1. ## Find eigenvalues and eigenvectors of matrices

Find eigenvalues and eigenvectors of this matrix

I found the eigenvalue λ1=-3 and λ2=6
When I added λ1=-3 to the matrix, I have the equation system like this

x1-2x2+2x3=0
-2x1+4x2-4x3=0
2x1-4x2+4x3=0

I don't know how to solve this equation system to figure out x1,x2,x3 and eigenvector. Please help me!

2. ## Re: Find eigenvalues and eigenvectors of matrices

Hey math88.

You should eliminate two rows (since they are all linearly dependent) and you will get x1 - 2x2 + 2x3 = 0.

Now you need to convert that to a vector with a free parameter (call it t) by letting one variable equal to t and solving for the other parameters (in terms of t) and your vector will be (x1(t),x2(t),x3(t)) and this is your eigenvector. You can then normalize this to have length 1 (this is typically done for eigenvectors).

3. ## Re: Find eigenvalues and eigenvectors of matrices

I'm not sure, but
if x3=t and x2=-t so x1= -4t so the eigenvectors is t(-4,-1,1)
or if I choose x1=t, x2=2t so x3=3/2 t -> the eigenvectors is t(1,2,3/2)
I don't know which one is correct.

If x1=t -> x2-x3=t/2
What should I do next to find x2, x3 in term of t?

4. ## Re: Find eigenvalues and eigenvectors of matrices

Originally Posted by math88
Find eigenvalues and eigenvectors of this matrix

I found the eigenvalue λ1=-3 and λ2=6
When I added λ1=-3 to the matrix, I have the equation system like this

x1-2x2+2x3=0
-2x1+4x2-4x3=0
2x1-4x2+4x3=0

I don't know how to solve this equation system to figure out x1,x2,x3 and eigenvector. Please help me!
An nXn matrix always has n eigenvalues. But some of them may be repeated. What are your three eigenvalues?
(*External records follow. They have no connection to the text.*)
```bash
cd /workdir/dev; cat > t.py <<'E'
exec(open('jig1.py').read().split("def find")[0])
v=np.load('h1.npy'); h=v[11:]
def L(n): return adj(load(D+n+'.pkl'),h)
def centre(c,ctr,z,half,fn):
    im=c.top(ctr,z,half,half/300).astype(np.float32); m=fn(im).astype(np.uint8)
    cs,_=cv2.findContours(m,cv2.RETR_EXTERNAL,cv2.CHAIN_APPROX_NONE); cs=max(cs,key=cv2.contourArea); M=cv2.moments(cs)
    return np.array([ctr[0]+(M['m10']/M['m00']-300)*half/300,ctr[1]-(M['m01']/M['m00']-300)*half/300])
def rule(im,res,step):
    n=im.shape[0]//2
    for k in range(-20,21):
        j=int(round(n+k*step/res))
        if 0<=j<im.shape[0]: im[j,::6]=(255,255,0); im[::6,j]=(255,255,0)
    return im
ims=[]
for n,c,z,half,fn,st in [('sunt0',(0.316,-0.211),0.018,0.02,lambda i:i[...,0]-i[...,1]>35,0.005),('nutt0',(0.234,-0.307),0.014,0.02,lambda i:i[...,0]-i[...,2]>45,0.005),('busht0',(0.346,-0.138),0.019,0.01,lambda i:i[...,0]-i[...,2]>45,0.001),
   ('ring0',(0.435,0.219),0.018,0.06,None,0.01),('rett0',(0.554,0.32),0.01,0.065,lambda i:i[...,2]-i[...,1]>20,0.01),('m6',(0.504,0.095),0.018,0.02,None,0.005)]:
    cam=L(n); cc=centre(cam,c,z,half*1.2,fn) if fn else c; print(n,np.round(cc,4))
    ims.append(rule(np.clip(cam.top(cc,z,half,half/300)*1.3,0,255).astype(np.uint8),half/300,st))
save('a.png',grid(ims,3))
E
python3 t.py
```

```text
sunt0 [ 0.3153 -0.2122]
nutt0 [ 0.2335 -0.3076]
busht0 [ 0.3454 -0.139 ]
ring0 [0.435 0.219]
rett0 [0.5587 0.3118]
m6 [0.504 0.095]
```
5. ## Re: Find eigenvalues and eigenvectors of matrices

There are, as I am sure you know, to solve three equations in three variables. Here, an obvious solution is $x_1= x_2= x_3= 0$. Since you used an eigenvalue to get them, there must be another, in fact, infinitely many, non-zero ("non-trivial") solutions.

Here, you can immediately see that the third equation is just 2 times the first. And the second equation is -1 times the third. That is, we really only have one equation here. From the first equation, $x_1- 2x_2+ 2x_3= 0$ we can solve for x_1= 2x_2- 2x_3. Then any eigenvector can be written in the form [tex]<x_1, x_2, x_3>= <2x_2- 2x_3, x_2, x_3>= <2x_2, x_2, 0>+ <-2x_3, 0, x_3>= x_2<2, 1, 0>+ x_3<2, 0, 1>. That is, this "eigenspace" the space of all eigenvectors corresponding to eigenvalue -3 is two-dimensional and is spanned by <2, 1, 0> and <2, 0, 1>.